• 6 hard-boiled eggs, peeled and cut in half lengthwise
  • 1 can (5 ounces) tuna, drained
  • 2 tablespoons mayonnaise
  • 1 tablespoon Dijon mustard
  • 1 tablespoon finely chopped red onion
  • 1 tablespoon chopped fresh parsley
  • Salt and pepper to taste
  • Paprika for garnish (optional)
  • Additional parsley for garnish (optional)


  1. Cut the hard-boiled eggs in half lengthwise. Carefully remove the yolks and place them in a bowl.
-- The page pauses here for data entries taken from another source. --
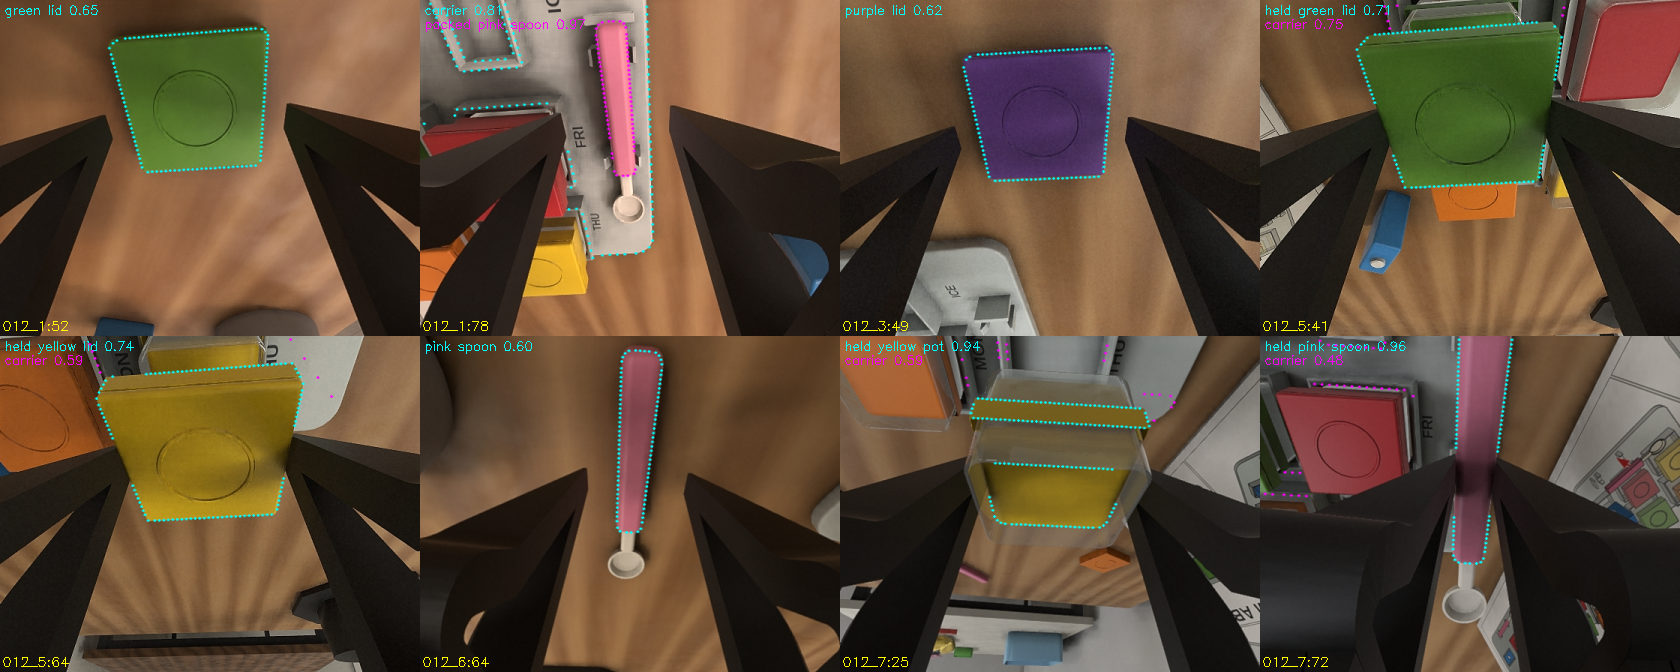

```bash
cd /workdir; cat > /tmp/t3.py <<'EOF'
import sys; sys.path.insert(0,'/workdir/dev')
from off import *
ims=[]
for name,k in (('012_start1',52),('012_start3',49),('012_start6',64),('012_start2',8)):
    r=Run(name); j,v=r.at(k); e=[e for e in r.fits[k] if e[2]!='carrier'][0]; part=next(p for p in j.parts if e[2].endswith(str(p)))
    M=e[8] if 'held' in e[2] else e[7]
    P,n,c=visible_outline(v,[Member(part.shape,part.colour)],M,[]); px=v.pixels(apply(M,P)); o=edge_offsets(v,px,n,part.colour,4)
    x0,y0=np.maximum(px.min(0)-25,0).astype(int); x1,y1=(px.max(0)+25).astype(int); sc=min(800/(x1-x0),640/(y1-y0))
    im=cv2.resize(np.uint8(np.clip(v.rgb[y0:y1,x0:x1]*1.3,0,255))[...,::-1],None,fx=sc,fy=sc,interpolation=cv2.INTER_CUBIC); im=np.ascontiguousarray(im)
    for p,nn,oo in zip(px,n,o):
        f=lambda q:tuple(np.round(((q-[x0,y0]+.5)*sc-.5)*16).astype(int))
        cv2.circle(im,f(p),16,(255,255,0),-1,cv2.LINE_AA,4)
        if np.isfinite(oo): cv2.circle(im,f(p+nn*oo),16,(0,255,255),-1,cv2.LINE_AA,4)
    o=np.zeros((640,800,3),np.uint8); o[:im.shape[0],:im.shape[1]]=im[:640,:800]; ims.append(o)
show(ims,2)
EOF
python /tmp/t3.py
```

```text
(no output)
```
  2. Mash the egg yolks with a fork. Add the drained tuna, mayonnaise, Dijon mustard, chopped red onion, and chopped parsley. Mix well until all the ingredients are combined and the filling is smooth.
  3. Season the tuna and egg yolk mixture with salt and pepper to taste. Adjust the seasonings according to your preference.
  4. Spoon the tuna and egg yolk mixture into the egg white halves, dividing it evenly among them.
  5. If desired, sprinkle a little paprika over the top of each stuffed egg for a pop of color and flavor.
  6. Garnish the tuna-stuffed deviled eggs with additional chopped parsley for freshness.
  7. Refrigerate the stuffed eggs for at least 30 minutes before serving to allow the flavors to meld.
  8. Serve chilled and enjoy your delicious tuna-stuffed deviled eggs as an appetizer or snack.